Native to Sub Saharan Africa
SC LD50 rating 0.185mg / kg
the Black Mamba is one of the most deadly snakes in the world. It is actually the longest venomous snake in Africa and can reach up to 4.5metres in length. It is the fastest snake in the world, and notoriously the most aggressive, and the most deadly. This snake when cornered does not flee, it attacks. It is called the Black Mamba because the area around the mouth is distinctly black; not the whole body. A bite from this snake will inject 10times the venon needed to kill a human. A bite from a Black Mamba has killed notoriously a large 7,500 pound elephant is a national reserve in Kenya.
Western Tiger Snake
Native to Australia
SC LD50 rating 0.194mg / kg
The tiger snake is a very active dangerous snake which can reach up to 2.1metres long. There are many different morphs of this snake which are all look different, and act different but all share the same type of venom. A tiger snake can be easily identifiable by its skin patterning. There are usually coloured bands of dark colours followed by contrasting light colours. They have venom which is very toxic to Humans. The Western Tiger snake average at 2 metres in length and has a very distinct long neck. The skin is yellowy nearer the head, and darker near the tail.
Native to Philippines
SC LD50 rating 0.02mg / kg
The Philippine Cobra is a highly venomous spitting cobra that averages around 1.6metres in length. It is a fairy stocky snake and adults are usually a uniformed light to medium brown. This snake is not likely to kill you, but the venom can make you have a bad headache, nausea, vomiting, abdominal pain, dizziness, diarrhea and difficulty breathing.

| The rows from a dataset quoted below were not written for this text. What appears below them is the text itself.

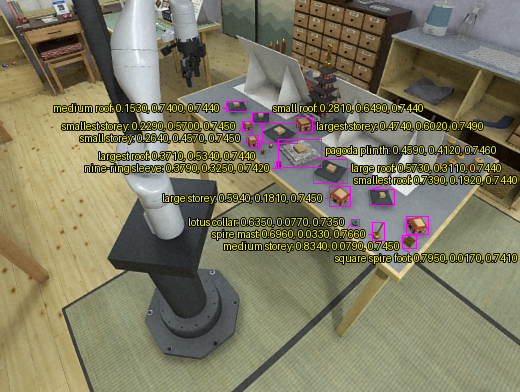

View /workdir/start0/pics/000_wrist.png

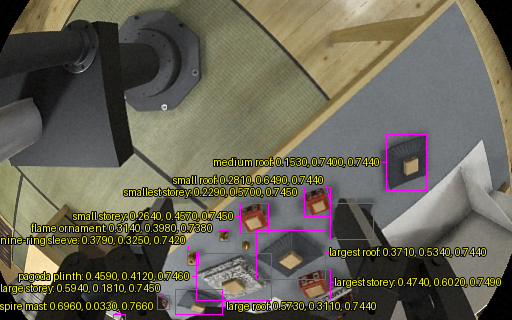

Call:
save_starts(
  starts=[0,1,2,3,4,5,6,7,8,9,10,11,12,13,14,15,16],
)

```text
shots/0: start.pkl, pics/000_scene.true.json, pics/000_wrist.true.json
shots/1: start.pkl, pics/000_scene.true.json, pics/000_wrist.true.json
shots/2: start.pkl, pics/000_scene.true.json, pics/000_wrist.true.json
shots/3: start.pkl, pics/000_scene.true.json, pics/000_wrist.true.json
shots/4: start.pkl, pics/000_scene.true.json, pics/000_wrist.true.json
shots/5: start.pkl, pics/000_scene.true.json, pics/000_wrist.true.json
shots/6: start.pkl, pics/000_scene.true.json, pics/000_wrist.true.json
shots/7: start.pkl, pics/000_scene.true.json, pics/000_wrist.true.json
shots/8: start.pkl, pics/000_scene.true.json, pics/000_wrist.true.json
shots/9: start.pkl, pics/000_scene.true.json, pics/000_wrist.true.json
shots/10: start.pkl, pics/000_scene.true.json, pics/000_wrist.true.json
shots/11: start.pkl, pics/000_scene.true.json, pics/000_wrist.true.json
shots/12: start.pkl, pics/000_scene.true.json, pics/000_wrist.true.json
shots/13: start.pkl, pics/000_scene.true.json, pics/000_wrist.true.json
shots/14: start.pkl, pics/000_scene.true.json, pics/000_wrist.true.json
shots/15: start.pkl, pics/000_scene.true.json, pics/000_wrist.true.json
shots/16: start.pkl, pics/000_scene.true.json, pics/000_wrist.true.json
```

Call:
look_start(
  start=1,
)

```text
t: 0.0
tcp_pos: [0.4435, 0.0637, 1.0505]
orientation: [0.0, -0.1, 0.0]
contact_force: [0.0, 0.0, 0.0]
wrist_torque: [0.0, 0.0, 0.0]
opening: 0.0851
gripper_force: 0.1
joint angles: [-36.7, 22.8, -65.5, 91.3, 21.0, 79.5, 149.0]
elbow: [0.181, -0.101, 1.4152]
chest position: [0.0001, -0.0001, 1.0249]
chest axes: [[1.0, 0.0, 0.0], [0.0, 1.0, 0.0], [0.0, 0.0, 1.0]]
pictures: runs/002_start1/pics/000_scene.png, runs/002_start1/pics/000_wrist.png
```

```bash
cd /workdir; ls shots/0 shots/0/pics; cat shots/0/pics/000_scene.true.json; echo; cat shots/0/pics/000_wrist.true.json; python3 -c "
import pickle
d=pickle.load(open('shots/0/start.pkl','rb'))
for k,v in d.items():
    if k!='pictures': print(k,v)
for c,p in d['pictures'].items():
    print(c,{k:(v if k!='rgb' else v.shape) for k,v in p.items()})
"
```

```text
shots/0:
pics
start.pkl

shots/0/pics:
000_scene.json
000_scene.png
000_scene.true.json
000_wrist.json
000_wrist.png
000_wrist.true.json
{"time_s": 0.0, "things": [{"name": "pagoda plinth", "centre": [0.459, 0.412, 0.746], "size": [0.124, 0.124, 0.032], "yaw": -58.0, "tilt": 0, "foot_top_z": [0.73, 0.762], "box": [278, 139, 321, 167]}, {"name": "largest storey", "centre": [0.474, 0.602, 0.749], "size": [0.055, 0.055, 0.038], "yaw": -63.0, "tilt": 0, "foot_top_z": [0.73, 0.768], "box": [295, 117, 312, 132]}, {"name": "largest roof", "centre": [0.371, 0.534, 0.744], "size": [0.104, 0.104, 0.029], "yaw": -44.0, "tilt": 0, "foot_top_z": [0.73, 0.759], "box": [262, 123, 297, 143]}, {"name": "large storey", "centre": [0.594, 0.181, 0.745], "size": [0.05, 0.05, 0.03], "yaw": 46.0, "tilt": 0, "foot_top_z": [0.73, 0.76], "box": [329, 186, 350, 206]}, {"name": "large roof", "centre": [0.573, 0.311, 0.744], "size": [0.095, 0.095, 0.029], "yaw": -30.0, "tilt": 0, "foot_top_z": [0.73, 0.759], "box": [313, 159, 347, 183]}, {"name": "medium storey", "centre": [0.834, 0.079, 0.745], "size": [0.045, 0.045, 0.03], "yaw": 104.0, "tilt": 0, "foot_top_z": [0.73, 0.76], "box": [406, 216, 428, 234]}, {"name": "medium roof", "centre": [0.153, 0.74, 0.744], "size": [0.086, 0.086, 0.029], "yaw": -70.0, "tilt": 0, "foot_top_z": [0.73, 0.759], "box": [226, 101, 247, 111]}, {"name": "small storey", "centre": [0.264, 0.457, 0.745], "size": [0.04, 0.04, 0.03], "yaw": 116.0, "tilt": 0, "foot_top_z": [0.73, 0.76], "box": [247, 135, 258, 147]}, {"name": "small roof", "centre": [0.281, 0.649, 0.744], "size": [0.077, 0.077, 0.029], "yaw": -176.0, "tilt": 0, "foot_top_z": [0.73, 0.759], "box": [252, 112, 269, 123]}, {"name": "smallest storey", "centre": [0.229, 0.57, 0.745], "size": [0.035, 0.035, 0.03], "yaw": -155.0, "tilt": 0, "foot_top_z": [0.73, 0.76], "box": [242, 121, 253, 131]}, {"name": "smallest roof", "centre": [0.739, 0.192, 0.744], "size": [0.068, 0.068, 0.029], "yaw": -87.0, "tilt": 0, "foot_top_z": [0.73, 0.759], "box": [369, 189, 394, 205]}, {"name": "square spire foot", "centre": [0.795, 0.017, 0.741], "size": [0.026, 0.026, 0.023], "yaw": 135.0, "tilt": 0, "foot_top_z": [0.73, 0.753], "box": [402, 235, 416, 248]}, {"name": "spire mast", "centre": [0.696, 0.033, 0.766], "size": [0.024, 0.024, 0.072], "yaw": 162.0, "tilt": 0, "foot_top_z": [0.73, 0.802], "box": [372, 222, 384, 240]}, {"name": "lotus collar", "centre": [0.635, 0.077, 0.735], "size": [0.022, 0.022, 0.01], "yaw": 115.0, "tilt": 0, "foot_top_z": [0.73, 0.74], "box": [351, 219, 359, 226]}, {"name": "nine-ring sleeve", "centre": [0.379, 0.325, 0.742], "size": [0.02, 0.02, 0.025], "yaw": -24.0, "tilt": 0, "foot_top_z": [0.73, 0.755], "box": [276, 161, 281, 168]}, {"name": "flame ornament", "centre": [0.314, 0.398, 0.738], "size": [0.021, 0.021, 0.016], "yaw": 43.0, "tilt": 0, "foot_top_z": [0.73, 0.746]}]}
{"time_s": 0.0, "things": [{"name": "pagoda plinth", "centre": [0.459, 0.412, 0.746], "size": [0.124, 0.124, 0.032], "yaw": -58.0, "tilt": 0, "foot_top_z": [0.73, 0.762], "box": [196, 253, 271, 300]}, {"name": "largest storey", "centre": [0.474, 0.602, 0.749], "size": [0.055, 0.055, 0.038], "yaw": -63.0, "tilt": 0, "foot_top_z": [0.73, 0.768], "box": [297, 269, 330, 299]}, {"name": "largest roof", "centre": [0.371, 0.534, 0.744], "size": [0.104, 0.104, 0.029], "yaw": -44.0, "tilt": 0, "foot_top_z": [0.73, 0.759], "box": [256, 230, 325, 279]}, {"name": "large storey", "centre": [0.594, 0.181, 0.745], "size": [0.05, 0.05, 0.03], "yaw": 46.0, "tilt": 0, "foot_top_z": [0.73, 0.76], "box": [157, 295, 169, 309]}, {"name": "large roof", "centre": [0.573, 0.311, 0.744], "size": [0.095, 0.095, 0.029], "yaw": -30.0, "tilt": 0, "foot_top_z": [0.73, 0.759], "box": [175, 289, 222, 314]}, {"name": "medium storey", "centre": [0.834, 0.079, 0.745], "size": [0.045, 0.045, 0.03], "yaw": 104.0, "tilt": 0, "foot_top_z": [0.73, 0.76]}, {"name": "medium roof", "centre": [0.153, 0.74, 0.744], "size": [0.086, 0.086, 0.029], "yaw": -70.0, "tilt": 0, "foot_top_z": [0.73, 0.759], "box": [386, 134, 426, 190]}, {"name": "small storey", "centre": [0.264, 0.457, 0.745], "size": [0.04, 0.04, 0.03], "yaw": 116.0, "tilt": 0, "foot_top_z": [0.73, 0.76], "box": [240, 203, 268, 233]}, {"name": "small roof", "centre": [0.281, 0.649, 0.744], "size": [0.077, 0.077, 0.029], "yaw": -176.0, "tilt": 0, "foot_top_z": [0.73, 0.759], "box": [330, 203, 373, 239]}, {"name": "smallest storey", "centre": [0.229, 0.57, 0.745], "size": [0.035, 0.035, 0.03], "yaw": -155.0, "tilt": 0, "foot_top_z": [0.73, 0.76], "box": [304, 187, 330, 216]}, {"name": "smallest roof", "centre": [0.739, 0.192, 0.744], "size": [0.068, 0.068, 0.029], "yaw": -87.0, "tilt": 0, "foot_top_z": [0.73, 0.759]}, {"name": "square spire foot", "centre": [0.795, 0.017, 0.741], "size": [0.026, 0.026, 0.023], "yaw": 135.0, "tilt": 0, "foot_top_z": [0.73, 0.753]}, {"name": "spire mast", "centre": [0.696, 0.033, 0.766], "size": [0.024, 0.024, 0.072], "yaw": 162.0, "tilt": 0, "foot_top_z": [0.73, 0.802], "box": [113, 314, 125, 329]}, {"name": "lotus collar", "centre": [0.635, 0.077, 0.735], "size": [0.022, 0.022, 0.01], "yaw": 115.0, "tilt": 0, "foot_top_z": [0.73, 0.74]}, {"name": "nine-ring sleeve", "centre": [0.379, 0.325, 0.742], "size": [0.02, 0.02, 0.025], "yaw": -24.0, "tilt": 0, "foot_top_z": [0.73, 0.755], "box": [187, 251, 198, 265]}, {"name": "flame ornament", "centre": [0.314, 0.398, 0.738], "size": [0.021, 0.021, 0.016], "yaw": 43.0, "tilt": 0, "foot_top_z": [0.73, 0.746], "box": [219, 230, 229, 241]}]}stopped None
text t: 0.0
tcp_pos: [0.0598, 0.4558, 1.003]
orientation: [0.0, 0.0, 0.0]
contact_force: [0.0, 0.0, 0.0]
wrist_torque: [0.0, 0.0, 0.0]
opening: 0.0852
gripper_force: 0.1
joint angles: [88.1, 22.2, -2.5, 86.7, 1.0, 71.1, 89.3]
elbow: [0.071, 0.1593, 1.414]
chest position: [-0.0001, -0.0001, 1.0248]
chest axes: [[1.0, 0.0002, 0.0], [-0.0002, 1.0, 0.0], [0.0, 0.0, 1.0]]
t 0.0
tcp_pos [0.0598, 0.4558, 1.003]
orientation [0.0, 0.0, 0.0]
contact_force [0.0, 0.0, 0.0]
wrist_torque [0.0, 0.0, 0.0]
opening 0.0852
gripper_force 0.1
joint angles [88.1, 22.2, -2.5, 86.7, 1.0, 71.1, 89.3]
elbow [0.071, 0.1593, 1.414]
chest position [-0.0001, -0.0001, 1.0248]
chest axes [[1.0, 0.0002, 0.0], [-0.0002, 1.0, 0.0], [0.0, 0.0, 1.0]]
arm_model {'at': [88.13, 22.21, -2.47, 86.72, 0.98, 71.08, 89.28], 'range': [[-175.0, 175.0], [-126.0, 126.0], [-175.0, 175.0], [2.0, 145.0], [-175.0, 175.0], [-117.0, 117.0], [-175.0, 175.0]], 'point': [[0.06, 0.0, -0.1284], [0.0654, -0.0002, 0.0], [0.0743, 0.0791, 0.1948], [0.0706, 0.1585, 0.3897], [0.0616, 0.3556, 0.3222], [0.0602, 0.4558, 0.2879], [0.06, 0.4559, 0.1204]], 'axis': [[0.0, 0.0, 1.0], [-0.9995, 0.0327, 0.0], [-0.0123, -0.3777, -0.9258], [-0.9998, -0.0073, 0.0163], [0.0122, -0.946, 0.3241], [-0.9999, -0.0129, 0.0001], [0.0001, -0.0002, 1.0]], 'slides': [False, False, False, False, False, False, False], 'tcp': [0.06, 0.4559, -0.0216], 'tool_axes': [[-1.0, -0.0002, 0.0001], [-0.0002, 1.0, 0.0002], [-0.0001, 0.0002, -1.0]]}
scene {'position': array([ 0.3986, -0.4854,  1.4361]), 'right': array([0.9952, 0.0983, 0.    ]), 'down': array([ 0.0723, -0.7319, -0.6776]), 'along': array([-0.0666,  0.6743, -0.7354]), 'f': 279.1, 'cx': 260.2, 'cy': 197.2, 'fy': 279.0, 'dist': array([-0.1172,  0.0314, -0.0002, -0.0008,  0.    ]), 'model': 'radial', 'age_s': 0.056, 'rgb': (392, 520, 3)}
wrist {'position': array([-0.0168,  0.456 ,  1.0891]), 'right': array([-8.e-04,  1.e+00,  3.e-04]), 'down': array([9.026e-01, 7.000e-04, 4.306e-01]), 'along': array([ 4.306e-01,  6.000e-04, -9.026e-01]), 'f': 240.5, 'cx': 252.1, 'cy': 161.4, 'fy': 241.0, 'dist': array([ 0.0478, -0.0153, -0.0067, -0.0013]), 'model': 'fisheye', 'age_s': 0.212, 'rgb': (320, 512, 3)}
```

Native to Northwest Mexico and the Southwest U.S.
SC LD50 rating 0.21mg / kg
This snake is fairly short, never longer then a metre, and has a large rattle and small head. The colours are usually patterns of gray, lavender, blue, blue grey and pink. This snake is known for having one of the most aggressive looking faces and it is the most toxic of all rattle snakes. If bitten it should be considered a major life emergency.